For value investors, nothing's sweeter than when the shares of an industry-leading business suffer a nasty, seemingly unwarranted haircut. While a plummeting stock in itself doesn't automatically warrant a buy, it's often a pretty profitable place to start looking. On Aug. 7, Miller Industries, a small-cap producer of towing equipment, piqued the interest of many investors in our community when its stock spiraled down by a heartbreaking 25%.

The shares have yet to recover -- in fact, it's down another 5% since -- but according to several CAPS Fools, it's simply a matter of time before Miller bounces back. Let's take a closer look, shall we?

Despite a market cap of $205 million and virtually nonexistent analyst coverage, Miller happens to be the world's largest producer of vehicle towing and recovery equipment. Naturally, this doesn't exactly sound like the sexiest business to be in, but a quick glance at Miller's financials shows that it really isn't a bad business to be in, either. In each of the past three years, Miller has generated returns on capital of roughly 20%, and it has grown cash flow from operations at a compounded rate of 49% over that period.
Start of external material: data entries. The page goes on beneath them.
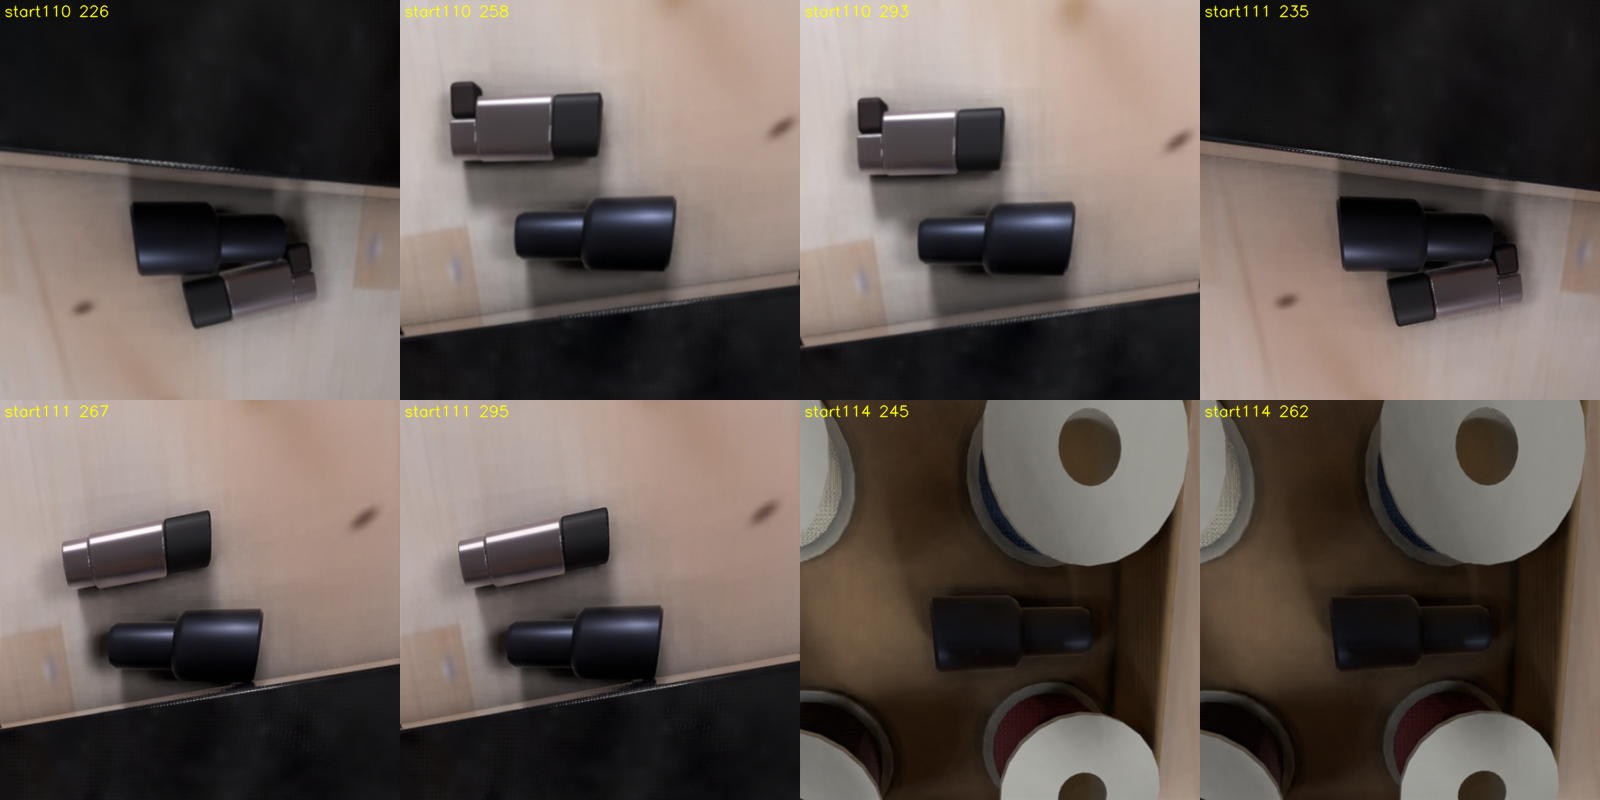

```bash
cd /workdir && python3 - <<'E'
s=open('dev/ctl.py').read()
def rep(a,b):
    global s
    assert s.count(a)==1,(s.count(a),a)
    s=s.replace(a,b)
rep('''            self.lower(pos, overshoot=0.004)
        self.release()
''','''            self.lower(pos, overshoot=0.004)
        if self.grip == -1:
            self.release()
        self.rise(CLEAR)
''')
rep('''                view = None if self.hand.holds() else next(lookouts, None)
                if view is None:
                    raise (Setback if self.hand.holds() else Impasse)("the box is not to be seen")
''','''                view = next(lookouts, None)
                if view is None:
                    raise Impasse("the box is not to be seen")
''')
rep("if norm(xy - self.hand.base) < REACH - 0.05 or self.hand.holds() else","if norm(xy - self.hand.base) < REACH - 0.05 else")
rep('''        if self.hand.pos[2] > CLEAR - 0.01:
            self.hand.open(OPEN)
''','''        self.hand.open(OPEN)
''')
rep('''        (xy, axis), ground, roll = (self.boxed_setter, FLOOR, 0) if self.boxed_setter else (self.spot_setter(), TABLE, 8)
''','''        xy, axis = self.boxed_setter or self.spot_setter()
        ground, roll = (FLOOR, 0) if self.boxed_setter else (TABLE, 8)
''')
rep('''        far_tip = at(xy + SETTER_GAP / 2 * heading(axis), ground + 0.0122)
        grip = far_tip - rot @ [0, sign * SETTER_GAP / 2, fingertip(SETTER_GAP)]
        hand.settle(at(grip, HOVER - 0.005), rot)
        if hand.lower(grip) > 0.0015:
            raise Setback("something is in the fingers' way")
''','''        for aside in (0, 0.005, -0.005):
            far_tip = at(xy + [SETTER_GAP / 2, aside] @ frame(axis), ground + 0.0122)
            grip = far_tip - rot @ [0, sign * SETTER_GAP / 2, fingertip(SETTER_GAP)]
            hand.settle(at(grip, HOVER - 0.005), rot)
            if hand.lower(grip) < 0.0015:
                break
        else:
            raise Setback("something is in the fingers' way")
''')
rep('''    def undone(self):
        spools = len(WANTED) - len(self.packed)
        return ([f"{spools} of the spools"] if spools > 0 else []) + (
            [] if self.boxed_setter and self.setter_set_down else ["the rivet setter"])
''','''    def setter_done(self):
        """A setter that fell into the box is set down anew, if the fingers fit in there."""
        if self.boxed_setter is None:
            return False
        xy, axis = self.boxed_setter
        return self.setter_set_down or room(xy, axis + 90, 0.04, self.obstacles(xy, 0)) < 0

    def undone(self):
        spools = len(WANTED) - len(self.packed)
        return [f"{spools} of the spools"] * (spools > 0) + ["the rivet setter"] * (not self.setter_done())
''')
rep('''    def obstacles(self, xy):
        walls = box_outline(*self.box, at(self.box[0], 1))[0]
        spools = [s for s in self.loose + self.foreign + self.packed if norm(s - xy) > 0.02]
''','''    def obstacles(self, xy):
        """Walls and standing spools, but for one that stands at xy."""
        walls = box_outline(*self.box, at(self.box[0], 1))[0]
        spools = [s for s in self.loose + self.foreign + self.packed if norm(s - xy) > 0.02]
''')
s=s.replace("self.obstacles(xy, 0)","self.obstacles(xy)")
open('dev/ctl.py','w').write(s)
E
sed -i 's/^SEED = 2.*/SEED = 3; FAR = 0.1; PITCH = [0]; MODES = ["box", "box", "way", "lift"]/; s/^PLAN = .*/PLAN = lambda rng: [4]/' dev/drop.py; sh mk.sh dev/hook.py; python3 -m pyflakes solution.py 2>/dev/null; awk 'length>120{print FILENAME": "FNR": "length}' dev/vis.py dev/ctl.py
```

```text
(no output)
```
Of course, it's the future that counts with investing, which is exactly why Mr. Market has recently soured on the stock. Though Miller reported second-quarter revenue and pre-tax income growth of 18.4% and 20.4%, respectively, Co-CEO Jeffrey Badgley depressed investors by forecasting lower sales for the rest of 2007. Badgley cited a lack of additional follow-on orders and general concerns about the economy as the primary reasons for his bearishness.

Sure, the short-term prospects for Miller aren't exceptionally bright, but for investors willing to take a longer-term horizon, there are a few good reasons why Miller should at least make it to the watch list.

For one thing, Chairman and Co-CEO William G. Miller continues to own roughly 12% of the company -- something we Fools always like to see. More importantly, though, is that MLR has a rock-solid balance sheet with a measly debt-to-equity ratio of 5.1%.

Betting on a turnaround is always a tricky proposition, but at the very least, you'd like to see a history of strong financial performance, heavy insider ownership, and a solid financial position to help survive any extended slowdown -- all of which are characteristics that Miller Industries exhibits.

Now, let's hear from a pair of bargain hunters in our own backyard ...
GunnarVagotis is among many CAPS Fools who don't agree with Mr. Market on this one:

On a day where almost anything is working, this stock is down 28% on not-great-but-still-decent earnings report. Anyway, they paid a lot into taxes compared to last year. But sales, margins, etc. all look fine on this stock. I don't see anything in the numbers to indicate that a 30% pullback is warranted.

And CAPS player WeeValue sums it all up:

This one seems to have a high probability of success. I would not be surprised to see Miller drift a little lower until the short term order dip is filled. In the event that a business slump is prolonged, I imagine that the capital upgrades could be delayed and the balance sheet is strong enough to weather the storm.